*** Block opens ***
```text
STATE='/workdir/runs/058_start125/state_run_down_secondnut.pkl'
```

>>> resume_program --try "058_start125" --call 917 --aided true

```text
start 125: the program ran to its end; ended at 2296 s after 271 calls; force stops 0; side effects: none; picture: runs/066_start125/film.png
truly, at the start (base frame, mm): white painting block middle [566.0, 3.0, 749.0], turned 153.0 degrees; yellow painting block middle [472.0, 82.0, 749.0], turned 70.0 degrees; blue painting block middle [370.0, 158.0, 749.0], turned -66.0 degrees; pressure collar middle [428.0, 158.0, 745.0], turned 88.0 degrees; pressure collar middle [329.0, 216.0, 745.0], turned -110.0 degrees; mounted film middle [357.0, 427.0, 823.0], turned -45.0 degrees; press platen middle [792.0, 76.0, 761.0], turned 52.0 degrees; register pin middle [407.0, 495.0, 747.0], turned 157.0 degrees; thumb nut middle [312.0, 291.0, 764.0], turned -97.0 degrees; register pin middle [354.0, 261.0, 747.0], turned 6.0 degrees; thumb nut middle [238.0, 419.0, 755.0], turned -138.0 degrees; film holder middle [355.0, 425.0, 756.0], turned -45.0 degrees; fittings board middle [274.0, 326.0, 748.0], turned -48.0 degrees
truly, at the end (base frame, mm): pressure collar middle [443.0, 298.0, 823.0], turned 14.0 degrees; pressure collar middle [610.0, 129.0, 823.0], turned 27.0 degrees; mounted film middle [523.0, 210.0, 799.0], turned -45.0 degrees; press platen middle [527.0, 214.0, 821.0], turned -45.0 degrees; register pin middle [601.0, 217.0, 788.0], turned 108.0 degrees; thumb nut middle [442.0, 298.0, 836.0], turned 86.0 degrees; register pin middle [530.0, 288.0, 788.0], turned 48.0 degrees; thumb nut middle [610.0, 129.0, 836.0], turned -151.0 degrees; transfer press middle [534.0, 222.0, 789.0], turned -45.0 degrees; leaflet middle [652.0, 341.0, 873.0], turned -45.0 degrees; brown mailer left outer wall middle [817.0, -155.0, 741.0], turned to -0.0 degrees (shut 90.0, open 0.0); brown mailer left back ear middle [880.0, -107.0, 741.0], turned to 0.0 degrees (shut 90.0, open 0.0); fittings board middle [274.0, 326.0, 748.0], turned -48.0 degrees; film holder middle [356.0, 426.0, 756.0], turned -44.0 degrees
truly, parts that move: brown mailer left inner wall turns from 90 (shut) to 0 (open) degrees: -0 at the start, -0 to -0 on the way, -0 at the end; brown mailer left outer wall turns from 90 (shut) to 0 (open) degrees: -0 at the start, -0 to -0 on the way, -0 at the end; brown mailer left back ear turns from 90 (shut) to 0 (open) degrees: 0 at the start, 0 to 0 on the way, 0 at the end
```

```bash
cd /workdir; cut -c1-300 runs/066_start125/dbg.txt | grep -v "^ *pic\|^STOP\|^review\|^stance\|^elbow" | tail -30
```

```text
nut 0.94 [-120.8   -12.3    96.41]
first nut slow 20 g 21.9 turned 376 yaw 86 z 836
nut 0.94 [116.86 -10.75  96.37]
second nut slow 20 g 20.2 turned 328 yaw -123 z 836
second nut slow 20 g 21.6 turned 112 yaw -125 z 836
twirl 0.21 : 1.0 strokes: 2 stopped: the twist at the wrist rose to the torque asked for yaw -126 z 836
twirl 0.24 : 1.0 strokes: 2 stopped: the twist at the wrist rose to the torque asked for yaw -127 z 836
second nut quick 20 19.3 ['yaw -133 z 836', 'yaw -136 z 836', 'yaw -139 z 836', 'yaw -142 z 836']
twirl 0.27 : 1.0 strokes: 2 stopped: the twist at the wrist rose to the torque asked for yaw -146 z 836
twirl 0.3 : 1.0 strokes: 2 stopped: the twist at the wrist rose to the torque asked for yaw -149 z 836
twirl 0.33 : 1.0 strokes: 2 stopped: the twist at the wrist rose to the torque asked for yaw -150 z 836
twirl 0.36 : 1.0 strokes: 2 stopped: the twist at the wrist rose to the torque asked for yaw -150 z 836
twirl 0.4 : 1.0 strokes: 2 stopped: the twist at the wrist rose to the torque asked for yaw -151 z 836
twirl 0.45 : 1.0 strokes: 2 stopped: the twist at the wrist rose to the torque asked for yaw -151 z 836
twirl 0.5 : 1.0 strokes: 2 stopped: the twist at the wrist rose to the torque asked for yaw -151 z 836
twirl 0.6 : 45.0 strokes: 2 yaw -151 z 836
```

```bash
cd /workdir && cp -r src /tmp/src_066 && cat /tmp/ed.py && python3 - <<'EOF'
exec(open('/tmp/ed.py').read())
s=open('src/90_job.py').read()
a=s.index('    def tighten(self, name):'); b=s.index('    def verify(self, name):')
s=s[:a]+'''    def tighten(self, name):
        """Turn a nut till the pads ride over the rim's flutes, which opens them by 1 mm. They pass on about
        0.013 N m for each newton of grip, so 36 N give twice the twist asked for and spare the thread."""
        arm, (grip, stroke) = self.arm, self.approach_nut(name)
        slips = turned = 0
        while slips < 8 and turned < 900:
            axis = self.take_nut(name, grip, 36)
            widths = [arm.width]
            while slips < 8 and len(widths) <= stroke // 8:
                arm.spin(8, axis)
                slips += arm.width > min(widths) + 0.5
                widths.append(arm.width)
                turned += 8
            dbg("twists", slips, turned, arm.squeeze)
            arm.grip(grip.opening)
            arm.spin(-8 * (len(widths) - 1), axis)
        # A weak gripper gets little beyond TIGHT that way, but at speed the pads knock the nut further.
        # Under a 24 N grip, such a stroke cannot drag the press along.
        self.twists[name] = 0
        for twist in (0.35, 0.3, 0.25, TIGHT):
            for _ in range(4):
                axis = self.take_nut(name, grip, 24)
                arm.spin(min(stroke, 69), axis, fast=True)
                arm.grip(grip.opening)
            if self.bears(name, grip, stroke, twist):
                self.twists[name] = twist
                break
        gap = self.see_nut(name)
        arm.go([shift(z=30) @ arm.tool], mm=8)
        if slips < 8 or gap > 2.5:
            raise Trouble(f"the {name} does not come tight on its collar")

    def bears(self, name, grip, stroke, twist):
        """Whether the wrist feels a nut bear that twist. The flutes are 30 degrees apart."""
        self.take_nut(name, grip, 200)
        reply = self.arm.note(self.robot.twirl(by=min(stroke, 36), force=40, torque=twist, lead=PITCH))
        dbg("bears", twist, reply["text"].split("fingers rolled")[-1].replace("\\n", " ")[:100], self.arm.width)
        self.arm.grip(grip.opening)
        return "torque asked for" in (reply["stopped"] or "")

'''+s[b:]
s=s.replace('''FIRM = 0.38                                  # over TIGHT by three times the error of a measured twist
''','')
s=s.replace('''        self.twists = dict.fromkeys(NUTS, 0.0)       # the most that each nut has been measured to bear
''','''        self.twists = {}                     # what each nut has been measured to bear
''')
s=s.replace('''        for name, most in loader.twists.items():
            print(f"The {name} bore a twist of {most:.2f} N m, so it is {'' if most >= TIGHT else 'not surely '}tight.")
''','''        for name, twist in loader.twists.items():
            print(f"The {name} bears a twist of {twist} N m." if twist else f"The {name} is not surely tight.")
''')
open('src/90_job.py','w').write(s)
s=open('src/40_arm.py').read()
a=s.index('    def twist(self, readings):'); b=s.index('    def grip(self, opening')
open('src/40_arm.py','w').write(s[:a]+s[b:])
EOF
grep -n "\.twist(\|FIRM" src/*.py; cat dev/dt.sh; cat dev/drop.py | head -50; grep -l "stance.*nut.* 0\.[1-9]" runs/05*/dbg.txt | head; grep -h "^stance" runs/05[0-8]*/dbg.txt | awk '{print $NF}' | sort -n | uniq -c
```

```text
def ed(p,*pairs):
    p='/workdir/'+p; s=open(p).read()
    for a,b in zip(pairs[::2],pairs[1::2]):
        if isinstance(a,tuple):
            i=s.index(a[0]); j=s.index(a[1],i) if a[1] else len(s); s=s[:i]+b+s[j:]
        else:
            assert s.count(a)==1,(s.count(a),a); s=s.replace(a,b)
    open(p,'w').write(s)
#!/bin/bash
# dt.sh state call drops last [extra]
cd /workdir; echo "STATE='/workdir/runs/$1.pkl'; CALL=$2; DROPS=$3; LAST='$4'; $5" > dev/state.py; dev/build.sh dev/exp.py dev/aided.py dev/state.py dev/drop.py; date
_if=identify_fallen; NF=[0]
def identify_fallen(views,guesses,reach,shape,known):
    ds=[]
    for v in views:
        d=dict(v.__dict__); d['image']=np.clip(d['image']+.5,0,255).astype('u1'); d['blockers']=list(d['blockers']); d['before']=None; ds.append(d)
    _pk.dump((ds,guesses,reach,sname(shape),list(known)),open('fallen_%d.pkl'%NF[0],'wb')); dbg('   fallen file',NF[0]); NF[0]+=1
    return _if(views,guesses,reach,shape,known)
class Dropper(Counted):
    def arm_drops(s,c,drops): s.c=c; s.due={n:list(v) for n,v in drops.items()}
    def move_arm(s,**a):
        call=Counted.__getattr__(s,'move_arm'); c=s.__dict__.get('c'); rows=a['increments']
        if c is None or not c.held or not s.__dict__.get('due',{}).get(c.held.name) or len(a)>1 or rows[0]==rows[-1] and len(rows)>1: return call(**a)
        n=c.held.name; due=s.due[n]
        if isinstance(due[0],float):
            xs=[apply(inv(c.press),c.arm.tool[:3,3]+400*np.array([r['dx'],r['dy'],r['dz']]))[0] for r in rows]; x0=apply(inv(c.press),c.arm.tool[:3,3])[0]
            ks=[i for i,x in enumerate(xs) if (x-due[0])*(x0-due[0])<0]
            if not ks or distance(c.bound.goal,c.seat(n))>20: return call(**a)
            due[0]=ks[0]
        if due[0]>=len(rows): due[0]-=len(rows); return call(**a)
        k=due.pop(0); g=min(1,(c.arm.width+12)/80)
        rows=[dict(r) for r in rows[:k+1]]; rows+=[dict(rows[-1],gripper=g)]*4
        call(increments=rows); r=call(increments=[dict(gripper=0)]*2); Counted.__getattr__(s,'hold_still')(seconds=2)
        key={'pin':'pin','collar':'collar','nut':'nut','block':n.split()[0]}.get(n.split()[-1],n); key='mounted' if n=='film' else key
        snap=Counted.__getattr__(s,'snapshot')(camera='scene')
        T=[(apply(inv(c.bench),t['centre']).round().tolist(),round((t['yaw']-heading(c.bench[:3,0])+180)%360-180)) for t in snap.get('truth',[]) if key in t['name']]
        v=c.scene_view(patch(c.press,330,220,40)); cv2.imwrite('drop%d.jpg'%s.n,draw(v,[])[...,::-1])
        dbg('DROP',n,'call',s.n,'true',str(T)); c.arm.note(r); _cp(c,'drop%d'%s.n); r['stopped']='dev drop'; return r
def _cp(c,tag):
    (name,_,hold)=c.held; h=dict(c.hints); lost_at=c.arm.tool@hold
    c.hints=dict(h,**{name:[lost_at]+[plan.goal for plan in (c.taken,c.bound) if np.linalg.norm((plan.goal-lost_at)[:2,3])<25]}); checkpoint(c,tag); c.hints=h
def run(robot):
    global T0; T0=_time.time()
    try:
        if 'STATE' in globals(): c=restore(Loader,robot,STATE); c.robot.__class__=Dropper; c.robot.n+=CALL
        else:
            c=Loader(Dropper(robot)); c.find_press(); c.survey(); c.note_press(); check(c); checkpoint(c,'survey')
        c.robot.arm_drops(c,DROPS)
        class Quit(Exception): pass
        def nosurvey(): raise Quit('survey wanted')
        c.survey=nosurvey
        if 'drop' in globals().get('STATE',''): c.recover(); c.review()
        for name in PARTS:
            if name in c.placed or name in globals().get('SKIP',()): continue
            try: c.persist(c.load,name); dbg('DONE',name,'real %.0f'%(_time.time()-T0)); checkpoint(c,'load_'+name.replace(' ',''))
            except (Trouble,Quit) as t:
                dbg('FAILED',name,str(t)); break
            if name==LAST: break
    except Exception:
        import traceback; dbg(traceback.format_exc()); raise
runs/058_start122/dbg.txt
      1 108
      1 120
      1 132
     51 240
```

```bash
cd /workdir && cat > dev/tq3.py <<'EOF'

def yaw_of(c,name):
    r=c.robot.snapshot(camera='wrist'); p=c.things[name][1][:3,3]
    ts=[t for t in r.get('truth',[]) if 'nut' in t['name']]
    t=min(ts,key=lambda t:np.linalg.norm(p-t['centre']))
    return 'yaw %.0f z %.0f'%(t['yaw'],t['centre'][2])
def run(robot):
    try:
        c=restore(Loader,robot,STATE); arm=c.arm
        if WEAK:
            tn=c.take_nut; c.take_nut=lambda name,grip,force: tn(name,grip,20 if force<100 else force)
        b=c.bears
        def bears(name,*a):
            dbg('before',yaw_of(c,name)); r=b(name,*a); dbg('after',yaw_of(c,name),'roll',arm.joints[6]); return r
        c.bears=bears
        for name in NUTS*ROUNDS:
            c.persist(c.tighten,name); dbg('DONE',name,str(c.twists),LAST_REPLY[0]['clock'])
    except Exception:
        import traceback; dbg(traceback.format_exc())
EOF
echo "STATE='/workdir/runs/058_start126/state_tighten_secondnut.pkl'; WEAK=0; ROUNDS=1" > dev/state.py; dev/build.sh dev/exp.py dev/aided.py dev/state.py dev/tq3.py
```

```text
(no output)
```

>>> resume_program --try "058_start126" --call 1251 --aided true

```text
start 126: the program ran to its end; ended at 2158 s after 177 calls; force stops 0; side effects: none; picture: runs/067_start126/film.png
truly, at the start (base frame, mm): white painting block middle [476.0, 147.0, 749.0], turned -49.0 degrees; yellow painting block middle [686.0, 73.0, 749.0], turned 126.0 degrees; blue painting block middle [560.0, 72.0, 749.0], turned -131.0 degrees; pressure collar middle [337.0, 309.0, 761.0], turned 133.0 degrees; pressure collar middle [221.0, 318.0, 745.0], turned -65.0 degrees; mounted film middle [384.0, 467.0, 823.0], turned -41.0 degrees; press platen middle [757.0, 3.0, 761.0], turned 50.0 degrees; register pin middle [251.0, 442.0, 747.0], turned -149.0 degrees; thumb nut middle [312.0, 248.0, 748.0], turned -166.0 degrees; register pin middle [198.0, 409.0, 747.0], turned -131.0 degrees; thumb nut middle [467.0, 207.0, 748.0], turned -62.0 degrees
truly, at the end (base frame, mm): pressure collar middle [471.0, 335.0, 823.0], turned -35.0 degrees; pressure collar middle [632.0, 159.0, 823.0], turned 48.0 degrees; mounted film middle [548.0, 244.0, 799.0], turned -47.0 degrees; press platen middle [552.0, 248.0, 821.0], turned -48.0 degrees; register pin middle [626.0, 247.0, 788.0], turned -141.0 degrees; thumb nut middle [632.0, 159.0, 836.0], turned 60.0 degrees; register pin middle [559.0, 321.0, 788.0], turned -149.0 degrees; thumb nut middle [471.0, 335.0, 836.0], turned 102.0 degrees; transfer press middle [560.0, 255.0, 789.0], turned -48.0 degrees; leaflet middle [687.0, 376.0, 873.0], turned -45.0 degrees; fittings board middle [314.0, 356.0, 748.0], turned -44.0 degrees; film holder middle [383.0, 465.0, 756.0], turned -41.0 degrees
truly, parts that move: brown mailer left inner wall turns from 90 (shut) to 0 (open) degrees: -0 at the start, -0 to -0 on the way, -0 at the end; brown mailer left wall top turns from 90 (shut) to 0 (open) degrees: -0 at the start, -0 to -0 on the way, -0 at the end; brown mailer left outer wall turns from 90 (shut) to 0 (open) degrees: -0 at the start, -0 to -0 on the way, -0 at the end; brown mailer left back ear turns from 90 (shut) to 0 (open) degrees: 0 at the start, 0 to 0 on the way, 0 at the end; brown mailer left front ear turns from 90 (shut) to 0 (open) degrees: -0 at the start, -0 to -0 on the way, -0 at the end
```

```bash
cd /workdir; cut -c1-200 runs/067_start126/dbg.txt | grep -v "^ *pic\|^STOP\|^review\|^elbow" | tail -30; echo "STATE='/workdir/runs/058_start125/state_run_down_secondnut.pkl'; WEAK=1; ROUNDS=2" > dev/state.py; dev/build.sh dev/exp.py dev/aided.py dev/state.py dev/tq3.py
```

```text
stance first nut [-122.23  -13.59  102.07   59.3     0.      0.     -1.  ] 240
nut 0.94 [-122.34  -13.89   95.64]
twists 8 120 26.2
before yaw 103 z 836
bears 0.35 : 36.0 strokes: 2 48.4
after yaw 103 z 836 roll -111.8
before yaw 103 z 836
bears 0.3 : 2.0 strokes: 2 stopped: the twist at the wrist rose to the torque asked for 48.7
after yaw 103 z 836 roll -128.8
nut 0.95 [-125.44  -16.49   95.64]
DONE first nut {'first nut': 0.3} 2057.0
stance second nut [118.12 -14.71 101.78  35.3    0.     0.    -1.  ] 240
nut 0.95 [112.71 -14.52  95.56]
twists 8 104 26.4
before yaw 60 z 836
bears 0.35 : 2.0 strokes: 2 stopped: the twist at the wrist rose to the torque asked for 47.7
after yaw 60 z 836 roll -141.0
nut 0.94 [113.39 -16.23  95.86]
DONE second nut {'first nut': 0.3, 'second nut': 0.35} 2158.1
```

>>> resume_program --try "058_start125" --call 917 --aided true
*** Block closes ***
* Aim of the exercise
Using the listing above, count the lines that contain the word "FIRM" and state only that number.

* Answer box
2